We rejected Iran’s right to use its own resources to help its own people. Instead, we sent in the thugs and funded a coup d’état to replace a democratically elected government with an autocratic Monarch who proceeded to brutalize his own people. An estimated 60,000 Iranians were murdered during the Shah’s 25-year rule while Western firms plundered billions more from the Iranian people.

The Iranians did not forget any more than Albertans have forgotten the NEP. When the Shah was overthrown in 1979, the lives of Iranians did not improve. The student led revolution was quickly highjacked by religious fundamentalists. Rather than gaining economic, democratic and intellectual freedoms, the Iranians have continued to suffer the oppression of unelected regimes.

Fast forward to 2020. The West is still meddling in the Middle East. And oil remains our primary strategic interest. America’s fraudulent post 911 attack on Iraq created a domino effect that has left Iran’s neighbourhood a hot mess. Iraq, Syria and Libya have joined the list of war torn and unstable States. Iran is surrounded by America’s wars in Afghanistan and Iraq.

In the midst of this mess, Donald Trump ordered the assassination of a senior Iranian general under the dubious pretext of preventing attacks on Americans. Iran responded by firing missiles at American bases in Iraq. As tensions have heightened, Iran admitted mistaking Flight 752 for an incoming missile and its mistake killed 176 passengers including 63 Canadians.

Let’s get back to the original question of blame, I doubt there will ever be agreement on a single answer. But if the flap of a butterfly’s wings can trigger changes that eventually change the course of history, overthrowing legitimate governments and ordering assassinations can certainly lead to dramatic outcomes. To those who disagree, I would remind them of the hell that followed Archduke Ferdinand’s assassination in 1914.

The point is that for far too long, we have accepted the idea that other people, in faraway places, should suffer in the name of our strategic interests. That notion is absurd and grotesque in its implications. It is the very idea that allows us to value other people’s lives less than ours. Iran could not assert any right over its own resources because we considered its oil to be of strategic importance to our lives.

Even if we are benevolently motivated by greater ideals of liberty and equality, exporting democracy by fomenting revolution is an arrogant undertaking. We can help, but we should not lead. Iraq, Afghanistan, Libya, Syria, Iraq and Venezuela are just the latest in a long list of nations our good intent has destroyed. We have caused millions to die when we set about to save thousands.

We have to let people pursue their right to self determination without launching coups and wars.

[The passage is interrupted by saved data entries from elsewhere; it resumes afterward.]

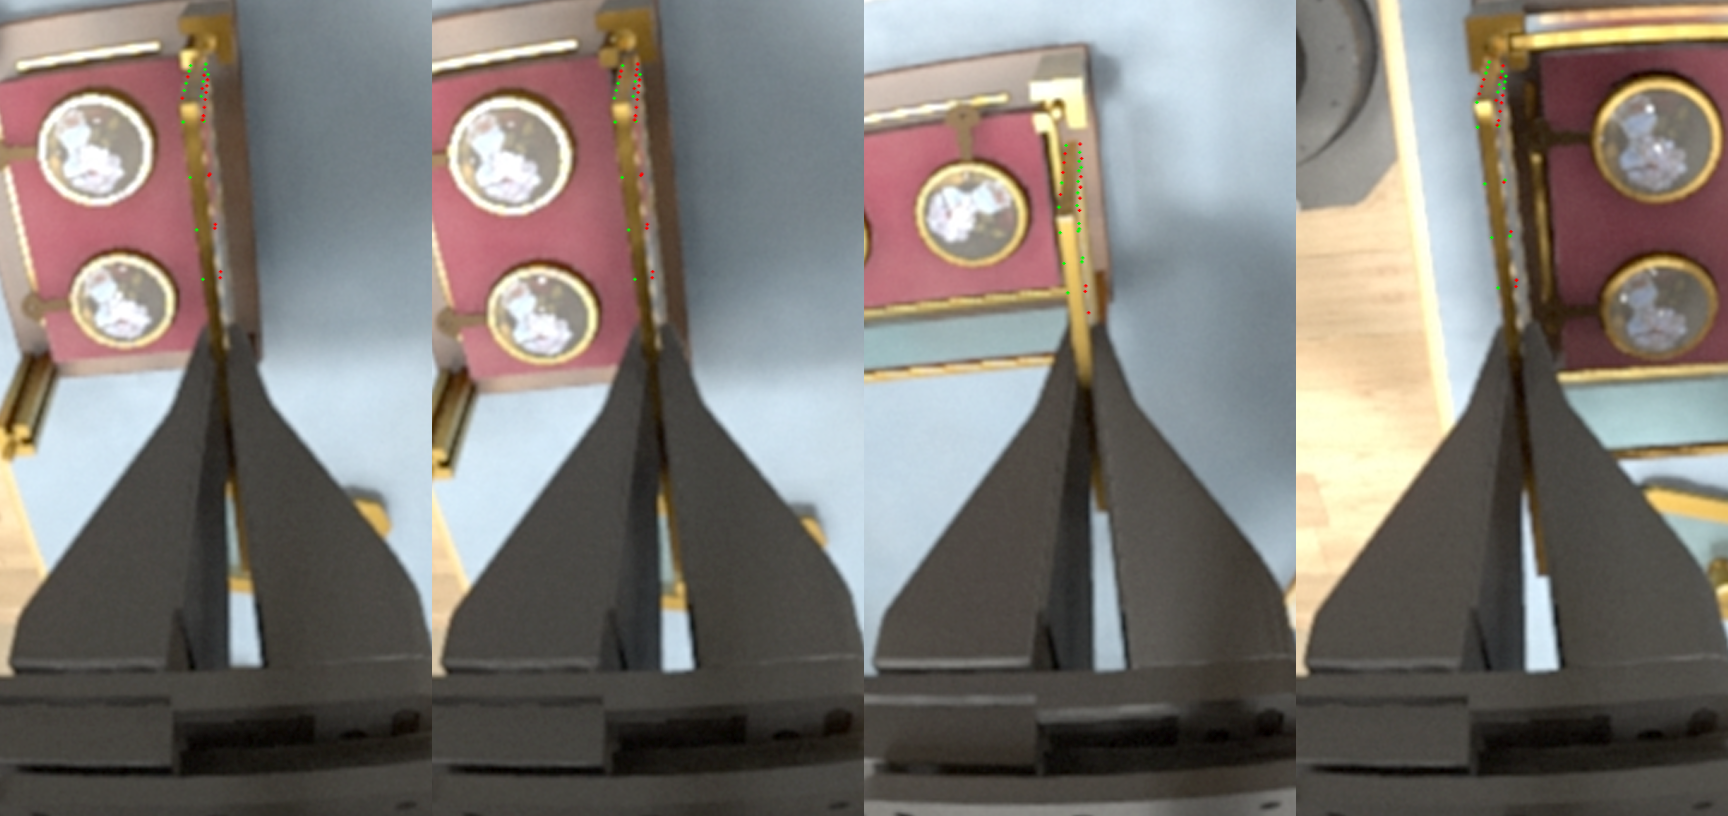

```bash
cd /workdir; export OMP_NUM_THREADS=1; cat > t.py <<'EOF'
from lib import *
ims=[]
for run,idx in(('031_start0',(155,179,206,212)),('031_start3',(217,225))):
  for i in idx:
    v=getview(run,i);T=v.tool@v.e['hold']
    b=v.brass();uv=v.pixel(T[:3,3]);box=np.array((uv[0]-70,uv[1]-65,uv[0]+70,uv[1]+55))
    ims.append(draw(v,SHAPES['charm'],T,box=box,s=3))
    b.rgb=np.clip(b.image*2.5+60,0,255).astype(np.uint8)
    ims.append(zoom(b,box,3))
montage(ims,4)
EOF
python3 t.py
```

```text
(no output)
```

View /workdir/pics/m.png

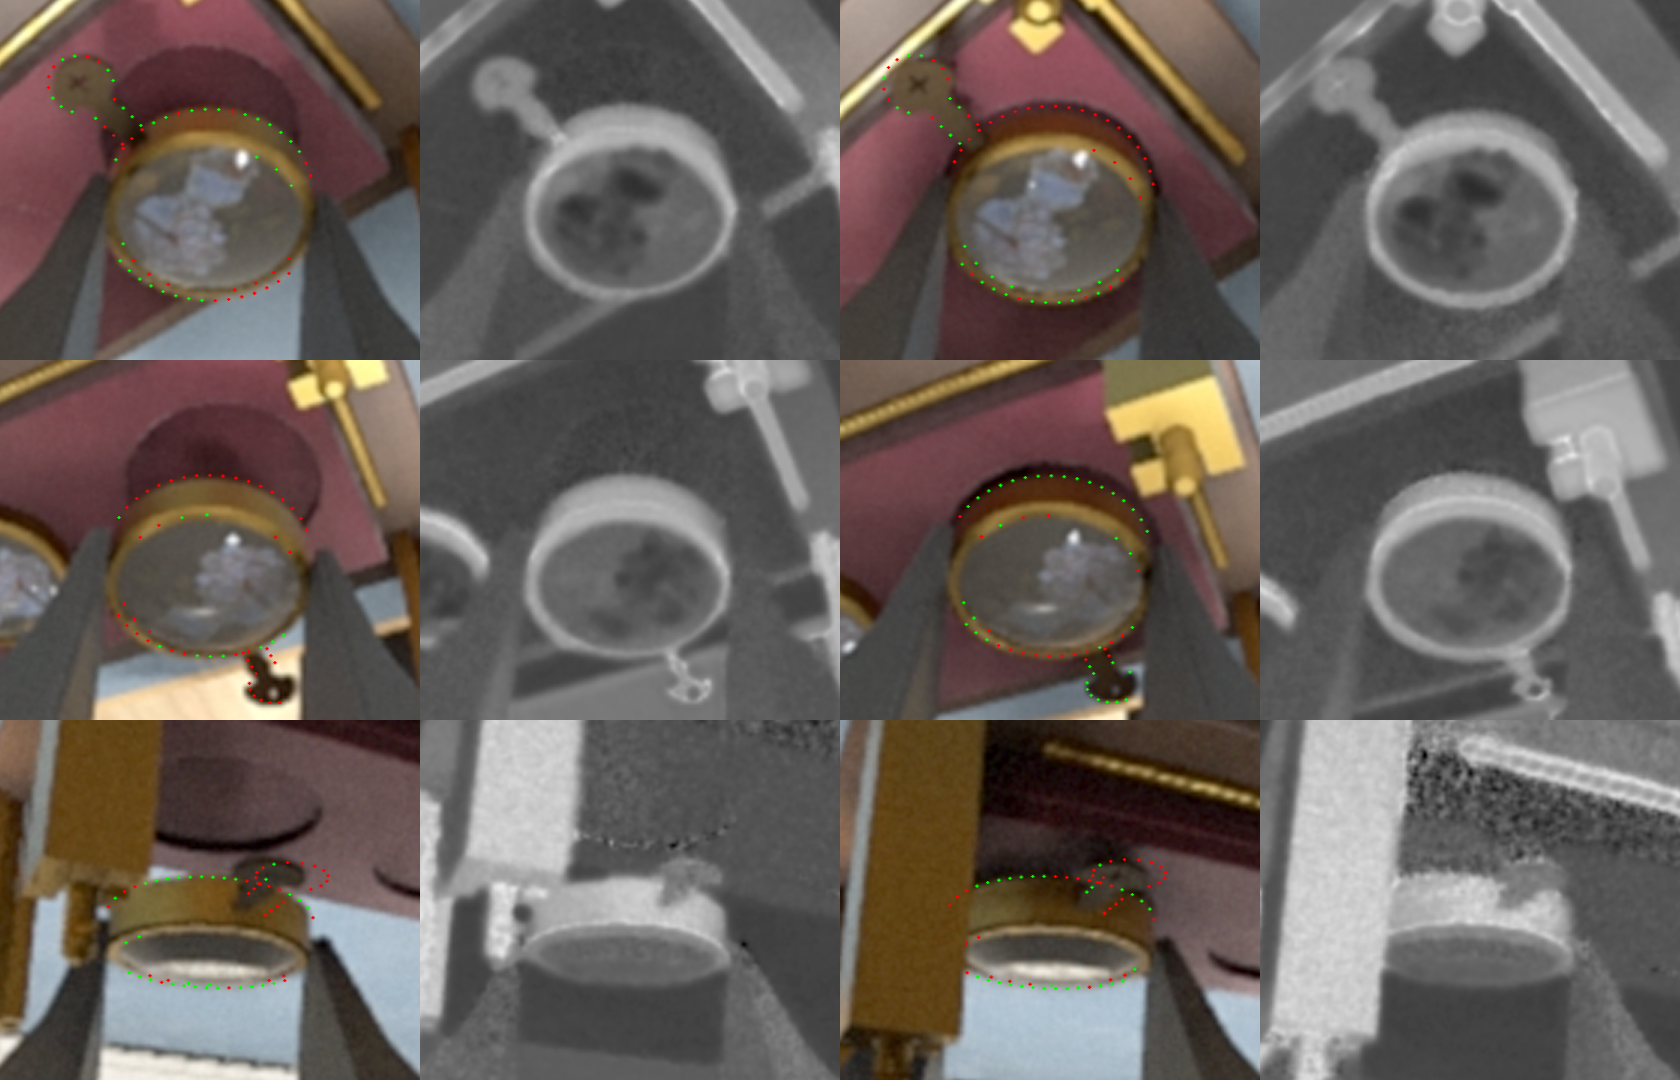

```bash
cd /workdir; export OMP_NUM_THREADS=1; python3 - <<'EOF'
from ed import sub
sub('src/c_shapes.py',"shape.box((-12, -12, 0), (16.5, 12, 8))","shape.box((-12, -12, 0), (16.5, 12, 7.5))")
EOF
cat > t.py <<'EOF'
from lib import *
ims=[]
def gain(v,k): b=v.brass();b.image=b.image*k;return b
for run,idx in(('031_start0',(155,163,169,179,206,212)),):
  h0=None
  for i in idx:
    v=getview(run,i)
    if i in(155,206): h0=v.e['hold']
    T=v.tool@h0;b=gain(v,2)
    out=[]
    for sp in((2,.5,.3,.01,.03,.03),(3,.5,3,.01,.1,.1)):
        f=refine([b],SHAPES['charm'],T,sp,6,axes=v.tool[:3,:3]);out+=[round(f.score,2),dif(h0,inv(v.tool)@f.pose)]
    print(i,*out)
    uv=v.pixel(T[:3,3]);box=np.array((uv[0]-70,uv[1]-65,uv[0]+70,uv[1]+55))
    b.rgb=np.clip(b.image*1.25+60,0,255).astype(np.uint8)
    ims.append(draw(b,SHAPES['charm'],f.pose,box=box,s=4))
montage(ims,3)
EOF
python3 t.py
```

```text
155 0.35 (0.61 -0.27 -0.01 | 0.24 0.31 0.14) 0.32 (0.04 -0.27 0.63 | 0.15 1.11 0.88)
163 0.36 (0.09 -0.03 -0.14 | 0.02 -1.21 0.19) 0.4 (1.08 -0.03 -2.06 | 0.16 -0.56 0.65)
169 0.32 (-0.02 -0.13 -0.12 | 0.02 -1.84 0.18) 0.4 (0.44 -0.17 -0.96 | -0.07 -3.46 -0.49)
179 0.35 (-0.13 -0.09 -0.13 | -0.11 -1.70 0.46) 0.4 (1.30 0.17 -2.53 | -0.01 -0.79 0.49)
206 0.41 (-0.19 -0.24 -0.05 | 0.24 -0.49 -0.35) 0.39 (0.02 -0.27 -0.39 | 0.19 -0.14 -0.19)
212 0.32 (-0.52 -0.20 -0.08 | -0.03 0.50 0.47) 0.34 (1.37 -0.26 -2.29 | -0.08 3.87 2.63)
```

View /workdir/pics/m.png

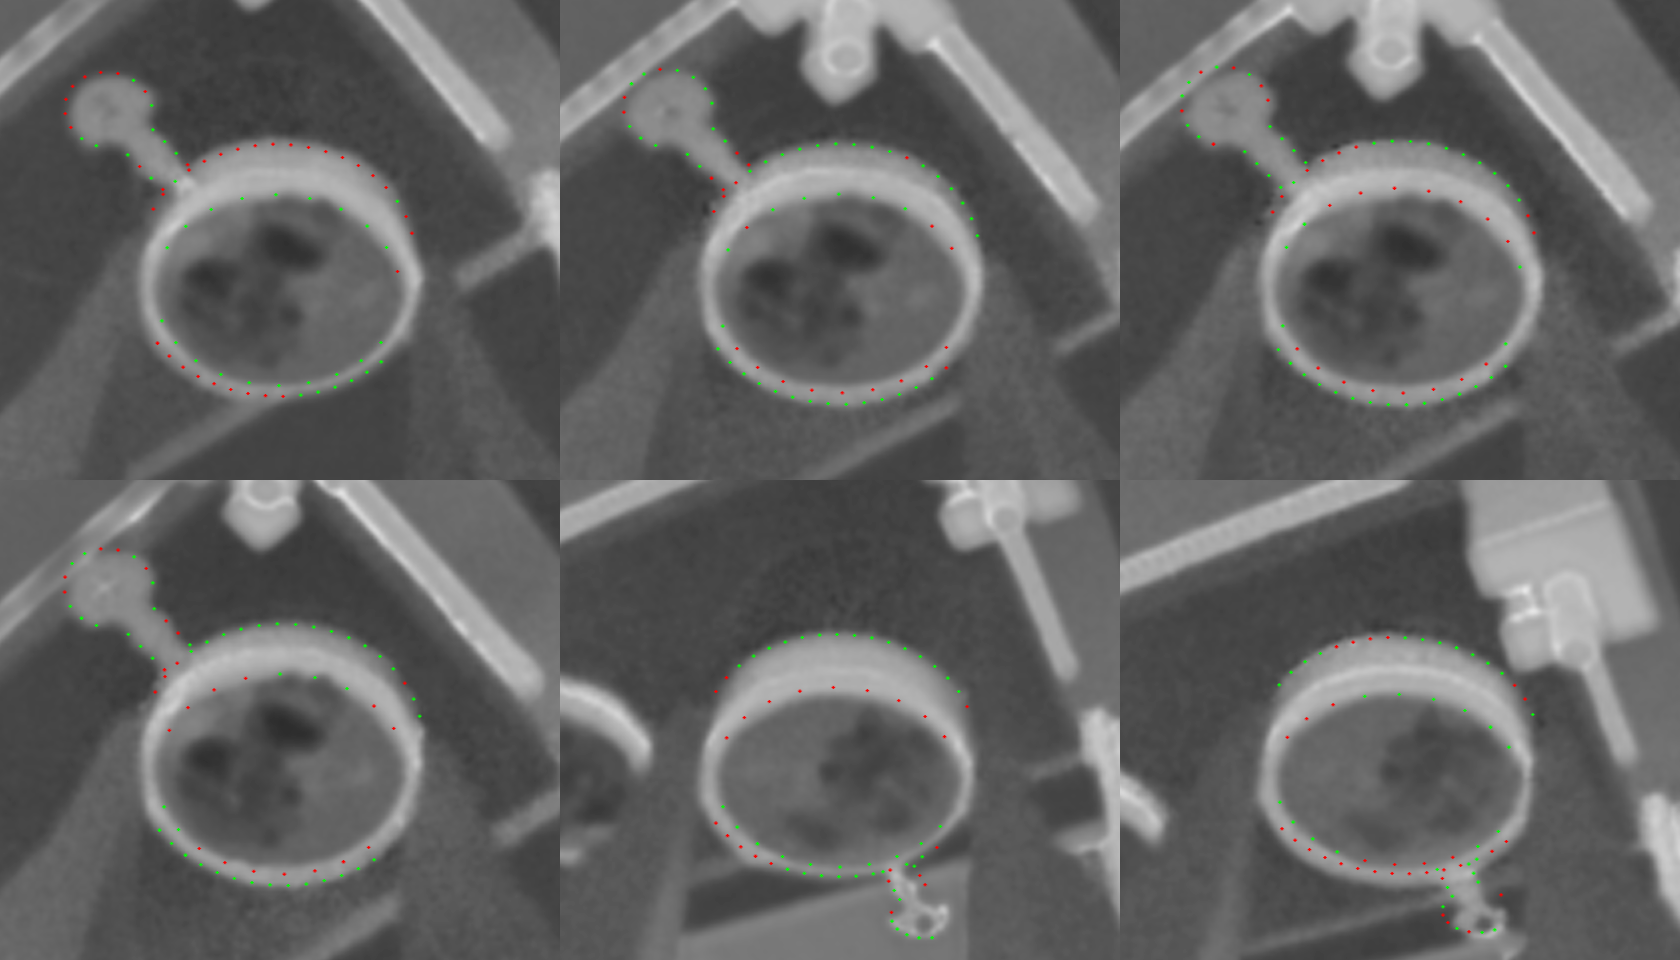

Revolution and uprisings, must be by the people and for the people just as the American, French and Russian revolutions were by and for the people.

Donald Trump is just the latest in a string of arrogant Western leaders who have acted with impunity thinking their actions are immune from any consequence. With Iran, the metaphorical butterfly flapped its wings more than a century ago. The chain of events that gentle disturbance of air triggered have magnified over time.

Flight 752 was not downed by Donald Trump. It was downed by a century of disregard, war and Western economic exploitation and suppression of the rights of other people to live their lives as they themselves determined appropriate. We demand and expect nothing less for ourselves. It is time we stopped interfering with the right of others to aspire to the same freedoms we take for granted.

The ripples created by a butterfly’s flapping wing continue to weave across time. Justice for Flight 752’s one hundred and seventy-six victim would be better delivered by stopping the disturbance of the next ripple and not be seeking retribution and punishment. Let that be their lasting legacy.